Claim Resolution Under California Workers Compensation Law
California workers compensation law claim resolution is different than personal injury lawsuits in many ways. Although both workers compensation law and personal injury law both deal with bodily harm, the two are drastically different. Workers comp is an insurance policy that all employers in the State must provide for their employees. The policy needs to provide a certain set of benefits and be administered in a certain way as provided by State law. Benefits under the policy are available to employees on a no fault basis, which means that in most circumstances an injured worker can recover from the insurance so long as the injury arises out of and in the course of employment. This is true even if the employer is not negligent. And, unlike under the common law action of negligence, the way compensation is provided is much different.

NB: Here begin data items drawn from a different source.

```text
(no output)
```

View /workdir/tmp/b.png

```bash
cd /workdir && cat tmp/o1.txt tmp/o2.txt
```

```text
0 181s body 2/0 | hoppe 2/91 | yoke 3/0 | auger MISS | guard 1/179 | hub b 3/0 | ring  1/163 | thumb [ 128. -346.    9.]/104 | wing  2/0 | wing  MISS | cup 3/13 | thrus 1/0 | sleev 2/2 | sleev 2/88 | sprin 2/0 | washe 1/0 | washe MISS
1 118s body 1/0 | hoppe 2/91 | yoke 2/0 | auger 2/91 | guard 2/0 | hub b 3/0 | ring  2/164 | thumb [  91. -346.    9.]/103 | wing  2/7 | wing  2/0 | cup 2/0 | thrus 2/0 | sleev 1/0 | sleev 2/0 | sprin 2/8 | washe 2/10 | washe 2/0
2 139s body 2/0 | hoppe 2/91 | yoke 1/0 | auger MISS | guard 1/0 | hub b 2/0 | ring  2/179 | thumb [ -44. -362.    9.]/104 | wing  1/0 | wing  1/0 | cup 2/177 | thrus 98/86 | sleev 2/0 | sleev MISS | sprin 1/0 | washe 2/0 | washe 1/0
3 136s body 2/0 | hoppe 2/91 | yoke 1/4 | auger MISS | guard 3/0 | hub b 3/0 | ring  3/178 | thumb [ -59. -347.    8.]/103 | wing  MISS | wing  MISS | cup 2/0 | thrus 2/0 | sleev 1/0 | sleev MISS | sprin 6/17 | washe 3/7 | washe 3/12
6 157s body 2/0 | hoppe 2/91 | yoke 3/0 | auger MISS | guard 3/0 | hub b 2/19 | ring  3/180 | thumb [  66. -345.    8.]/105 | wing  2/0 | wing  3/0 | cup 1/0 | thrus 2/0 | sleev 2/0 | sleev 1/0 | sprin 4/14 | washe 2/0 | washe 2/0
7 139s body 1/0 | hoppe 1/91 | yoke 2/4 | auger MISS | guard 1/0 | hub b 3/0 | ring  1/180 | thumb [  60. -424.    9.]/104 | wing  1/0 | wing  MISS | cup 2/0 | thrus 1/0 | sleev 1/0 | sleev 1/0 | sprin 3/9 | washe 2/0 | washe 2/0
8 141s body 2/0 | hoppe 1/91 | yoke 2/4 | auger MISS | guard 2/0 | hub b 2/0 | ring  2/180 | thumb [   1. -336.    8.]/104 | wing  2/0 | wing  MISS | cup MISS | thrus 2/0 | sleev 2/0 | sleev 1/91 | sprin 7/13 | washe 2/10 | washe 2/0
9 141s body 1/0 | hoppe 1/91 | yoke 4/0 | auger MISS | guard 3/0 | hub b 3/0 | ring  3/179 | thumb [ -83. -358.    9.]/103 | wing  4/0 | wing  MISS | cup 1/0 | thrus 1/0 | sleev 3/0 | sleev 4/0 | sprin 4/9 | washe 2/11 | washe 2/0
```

Valuation For A Lump Sum Settlement
At the end of a case, the parties usually have a final medical report. That report has an impairment rating for permanent disability which once calculated out will equate to a dollar value to be paid out to the employee, with usually 15% withheld for the attorney fee by the judge. The final medical report will also state the nature and extent of treatment that the insurance company must provide into the future. If the case goes to trial, the judge will award the permanent disability and the future medical treatment. However, the judge will not award money for the future treatment at trial. This means that negotiations over a large lump sum settlement to settle all issues in the case is not based upon the cash value of the case at trial. This makes California workers compensation law claim resolution very unique. When a case closes as a lump sum, the value negotiated between the parties will not be valued by the potential sum awarded by the court should the case go to trial. Instead, it is based upon what the insurance company is willing to pay and what the applicant is willing to accept to not have the future treatment anymore. In many instances, the defendant is not willing to pay very much because they believe the likelihood of the applicant actually using the medical care policy is low. They also continue to exercise a lot of control over the treatment by their ability to deny on utilization review any care requested to be paid for by the primary doctor under the plan.